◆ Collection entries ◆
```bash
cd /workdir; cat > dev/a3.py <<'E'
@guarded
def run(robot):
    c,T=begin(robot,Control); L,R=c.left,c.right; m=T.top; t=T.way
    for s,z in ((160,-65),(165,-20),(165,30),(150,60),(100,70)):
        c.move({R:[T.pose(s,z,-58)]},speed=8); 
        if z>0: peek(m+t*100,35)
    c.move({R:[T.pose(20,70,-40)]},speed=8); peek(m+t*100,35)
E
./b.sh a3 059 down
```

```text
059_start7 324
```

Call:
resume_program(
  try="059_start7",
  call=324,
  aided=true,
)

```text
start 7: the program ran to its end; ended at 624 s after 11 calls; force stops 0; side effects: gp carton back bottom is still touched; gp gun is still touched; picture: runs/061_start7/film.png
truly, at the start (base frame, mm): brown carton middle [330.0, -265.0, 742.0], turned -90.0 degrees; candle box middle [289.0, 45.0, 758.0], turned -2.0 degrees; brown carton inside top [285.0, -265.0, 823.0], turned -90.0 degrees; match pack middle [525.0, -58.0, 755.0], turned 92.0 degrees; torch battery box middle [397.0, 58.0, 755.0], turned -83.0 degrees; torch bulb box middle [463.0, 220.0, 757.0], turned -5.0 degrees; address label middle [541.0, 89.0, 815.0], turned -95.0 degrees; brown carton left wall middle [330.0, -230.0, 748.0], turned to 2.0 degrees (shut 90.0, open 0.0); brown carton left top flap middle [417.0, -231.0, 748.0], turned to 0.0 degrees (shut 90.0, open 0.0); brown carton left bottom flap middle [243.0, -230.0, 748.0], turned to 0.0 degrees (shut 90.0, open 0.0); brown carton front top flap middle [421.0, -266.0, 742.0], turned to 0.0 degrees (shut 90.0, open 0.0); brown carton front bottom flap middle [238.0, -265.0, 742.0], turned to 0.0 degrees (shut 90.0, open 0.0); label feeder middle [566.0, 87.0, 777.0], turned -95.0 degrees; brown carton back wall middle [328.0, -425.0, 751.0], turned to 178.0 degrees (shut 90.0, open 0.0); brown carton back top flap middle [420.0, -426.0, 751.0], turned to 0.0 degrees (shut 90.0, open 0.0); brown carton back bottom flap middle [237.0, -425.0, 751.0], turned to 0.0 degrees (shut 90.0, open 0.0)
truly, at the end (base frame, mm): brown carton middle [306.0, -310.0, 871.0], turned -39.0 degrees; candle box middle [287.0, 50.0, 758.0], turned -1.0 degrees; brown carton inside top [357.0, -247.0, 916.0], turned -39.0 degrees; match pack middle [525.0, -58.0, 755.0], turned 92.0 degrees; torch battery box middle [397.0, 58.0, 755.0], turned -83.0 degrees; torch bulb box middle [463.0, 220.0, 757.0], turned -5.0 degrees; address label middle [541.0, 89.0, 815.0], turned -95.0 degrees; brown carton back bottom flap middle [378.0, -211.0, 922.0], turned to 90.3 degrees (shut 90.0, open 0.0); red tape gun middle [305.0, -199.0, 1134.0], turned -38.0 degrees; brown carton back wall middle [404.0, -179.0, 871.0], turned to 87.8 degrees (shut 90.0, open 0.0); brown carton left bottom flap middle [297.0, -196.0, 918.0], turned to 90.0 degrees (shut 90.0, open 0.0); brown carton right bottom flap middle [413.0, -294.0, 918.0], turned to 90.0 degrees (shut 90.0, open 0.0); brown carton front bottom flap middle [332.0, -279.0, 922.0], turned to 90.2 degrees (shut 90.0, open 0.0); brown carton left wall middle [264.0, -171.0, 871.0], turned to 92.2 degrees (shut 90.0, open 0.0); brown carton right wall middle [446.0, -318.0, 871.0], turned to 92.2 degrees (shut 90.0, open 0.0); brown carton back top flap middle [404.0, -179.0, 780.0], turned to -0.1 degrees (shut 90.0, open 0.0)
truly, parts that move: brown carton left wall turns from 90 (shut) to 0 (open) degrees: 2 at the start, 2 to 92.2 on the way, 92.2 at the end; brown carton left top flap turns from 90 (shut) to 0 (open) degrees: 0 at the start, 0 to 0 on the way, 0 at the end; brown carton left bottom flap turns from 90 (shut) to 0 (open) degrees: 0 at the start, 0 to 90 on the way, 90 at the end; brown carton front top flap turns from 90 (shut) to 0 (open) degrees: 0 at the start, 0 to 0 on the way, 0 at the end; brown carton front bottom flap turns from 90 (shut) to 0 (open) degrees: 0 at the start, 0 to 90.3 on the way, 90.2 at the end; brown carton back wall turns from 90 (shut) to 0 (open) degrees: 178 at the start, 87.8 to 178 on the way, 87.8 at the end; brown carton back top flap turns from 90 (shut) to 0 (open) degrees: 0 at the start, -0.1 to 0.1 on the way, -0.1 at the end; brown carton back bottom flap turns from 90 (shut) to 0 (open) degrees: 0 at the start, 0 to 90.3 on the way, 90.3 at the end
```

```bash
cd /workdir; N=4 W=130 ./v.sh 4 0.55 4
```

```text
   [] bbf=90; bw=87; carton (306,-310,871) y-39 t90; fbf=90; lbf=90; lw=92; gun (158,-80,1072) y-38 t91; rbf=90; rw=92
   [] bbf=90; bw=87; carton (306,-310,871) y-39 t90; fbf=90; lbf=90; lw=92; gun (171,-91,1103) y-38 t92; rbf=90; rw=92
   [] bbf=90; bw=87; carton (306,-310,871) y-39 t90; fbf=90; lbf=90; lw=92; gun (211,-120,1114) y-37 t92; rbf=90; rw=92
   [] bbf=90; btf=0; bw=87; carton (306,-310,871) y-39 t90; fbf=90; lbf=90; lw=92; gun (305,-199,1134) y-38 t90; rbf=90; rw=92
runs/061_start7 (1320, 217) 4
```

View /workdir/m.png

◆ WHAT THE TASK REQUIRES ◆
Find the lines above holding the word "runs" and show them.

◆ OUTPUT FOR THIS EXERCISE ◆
start 7: the program ran to its end; ended at 624 s after 11 calls; force stops 0; side effects: gp carton back bottom is still touched; gp gun is still touched; picture: runs/061_start7/film.png
runs/061_start7 (1320, 217) 4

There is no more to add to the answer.